Often, your final fixations must be saccadic jumps, even when smooth pursuit was available early in the tracking process.

This brings us back to predictive saccades. Often, your final fixations must be saccadic jumps, even when smooth pursuit was available early in the tracking process. This is why many tennis players refer to having their eyes “lie in wait” for the bounce or contact point. Once the ball is sufficiently close to you, it is crossing your field of vision too quickly to track without saccades. You must perform predictive saccades to the bounce and contact, such that, at those points, you catch the ball in clear focus.

Pick One (Maybe Two)

Do not try to verbalize all four fixations in your mind at once. It’s not going to work. Seeing the ball is a mentally taxing task, and as such, your brain requires almost 100% of its mental resources to perform it adequately. If you’re thinking too much, even if those thoughts are about vision, you’re actually going to see worse.

Do not try to verbalize all four fixations in your mind at once.

Pick one fixation at a time, and work on that one.

If your mind is totally clear other than your vision practice – you aren’t thinking about your feet, or some random injury, or your technique, etc – then you can try two at once. Tim Gallwey recommends “bounce, hit,” focusing on tracking the ball on your side of the net. My personal favorite is “hit, bounce” to ensure attentiveness in the opponent’s court as well.

Only consciously focus on one or two, and let the others happen naturally. If the others don’t happen naturally, well, you’ve got work to do, but that work isn’t thinking about them all at once. Again, that’ll make you see worse. That work constitutes drilling one fixation, then drilling another, then going back to the first, then back to another, until you’re seeing them all by habit, without the need for conscious effort.

4 Comments

  1. Bart de Rooij
    November 19, 2022

    Many thanks for another very well written and valuable article. For me your site is the best on the net. Restarting playing tennis after 20 years it wasn’t technique that kept me from my old level. Of course it was my older physique but it was before everything else my capacity to ‘see’ the ball well. Particularly against current advanced baseliners that hit balls with an amount of spin I haven’t ‘seen’ much in the eighties and early nineties. So I think you’re spot on making vision so important in your articles. For what it’s worth I agree with everything you say in your vision articles, and they really help training vision. Highly recommended to everyone.

    Reply
    1. Johnny (FTF)
      December 2, 2022

      Awesome, glad I could help!

      Bounce tracking is SUPER important if you’re not used to spin. Same thing against a lefty with a heavy slice serve. If you see the ball come off the ground clearly, it’s really not that hard to return, and if you don’t, it’s almost impossible.

      Reply
  2. PHILIP HENRY TSAI
    November 19, 2022

    So, I should focus on the opponents point of contact then predict where the ball is going to bounce and jump to there, meanwhile watching the ball as best as possible mid-air in between the opponents hit and the bounce?

    Reply
    1. Johnny (FTF)
      December 2, 2022

      Yes, but keep in mind the part about overthinking. Don’t try to practice this all at once. Start out by picking one drill, either “hit” on opponent contact or “bounce” on bounce, and see if it helps your tracking.

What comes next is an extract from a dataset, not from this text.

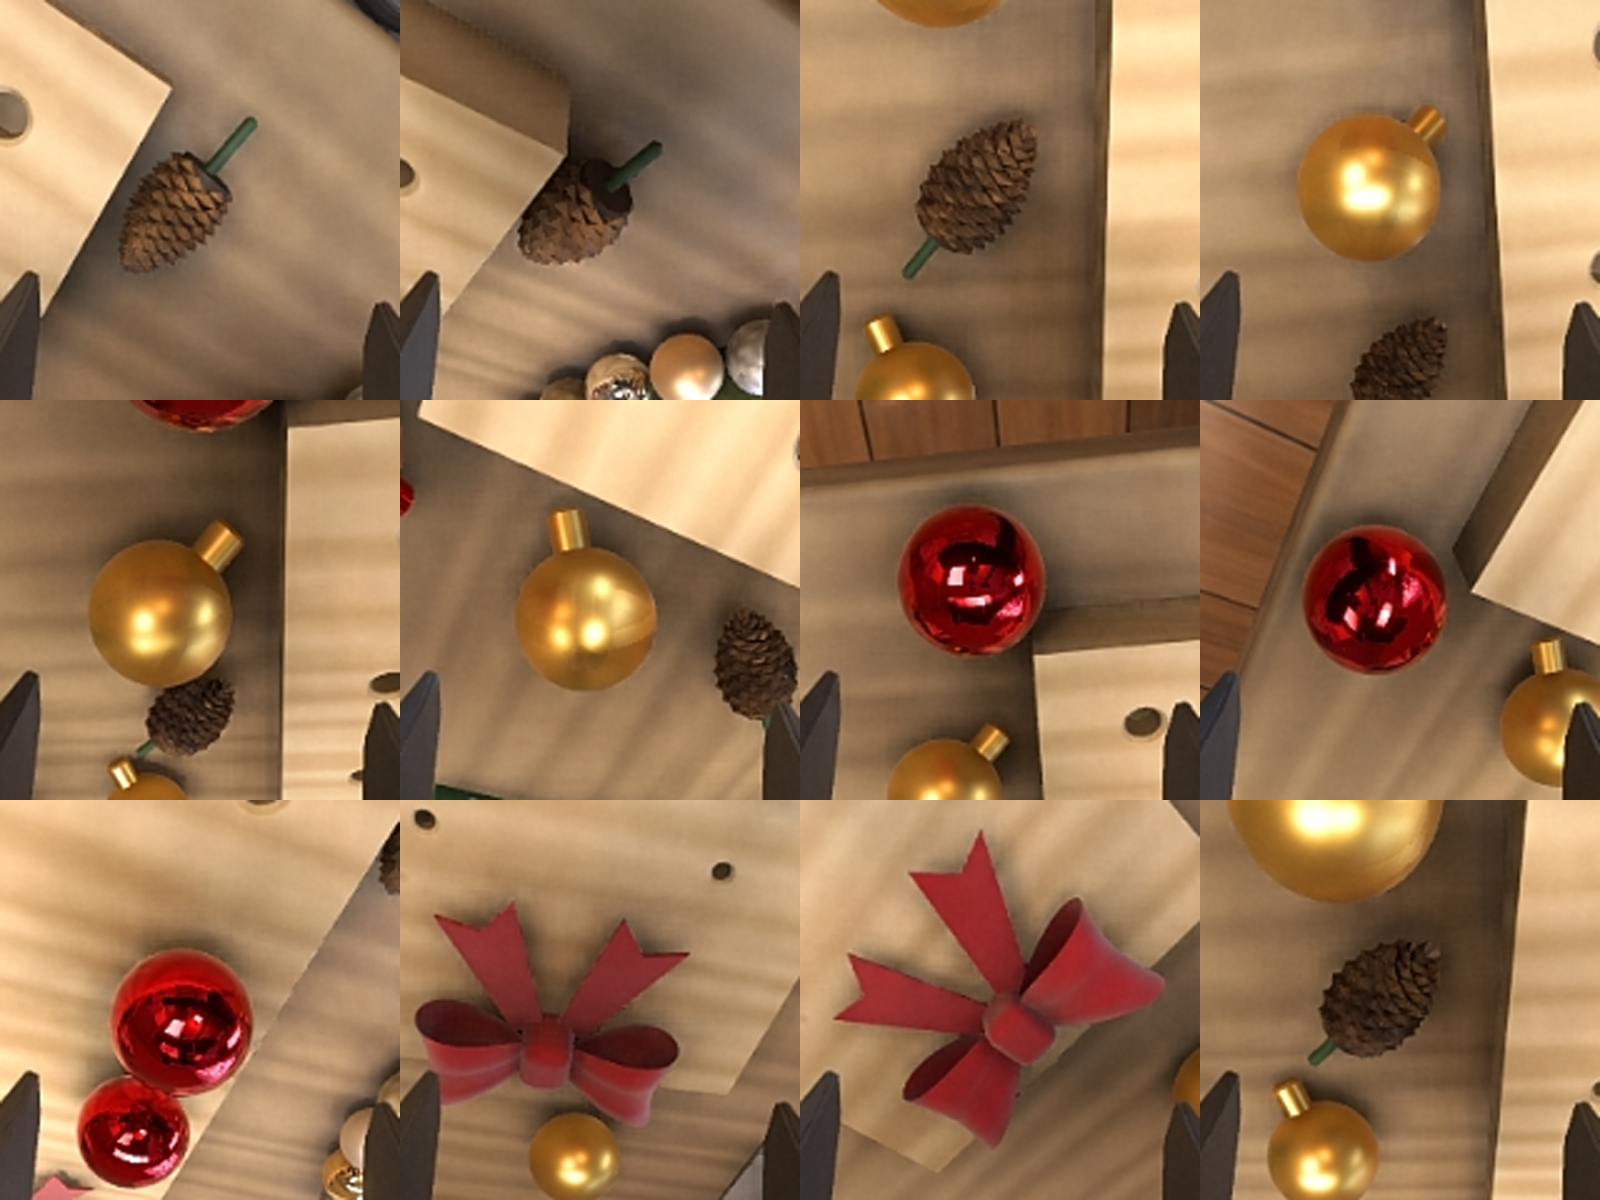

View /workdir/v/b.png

      Ideally, this is the process you want your eyes doing on each stroke, without having to think about it: Fixate on your opponent’s contact right before they hit it; see the strike, track it with a few saccades mid-air, or even smooth pursuit (this all depends on its speed), and then see the bounce, and a freeze frame right before your own contact point.

      Again, depending on speed, you may need to use soft focus for either bounce or contact, using only a single final fixation on the other, if the ball is moving too fast.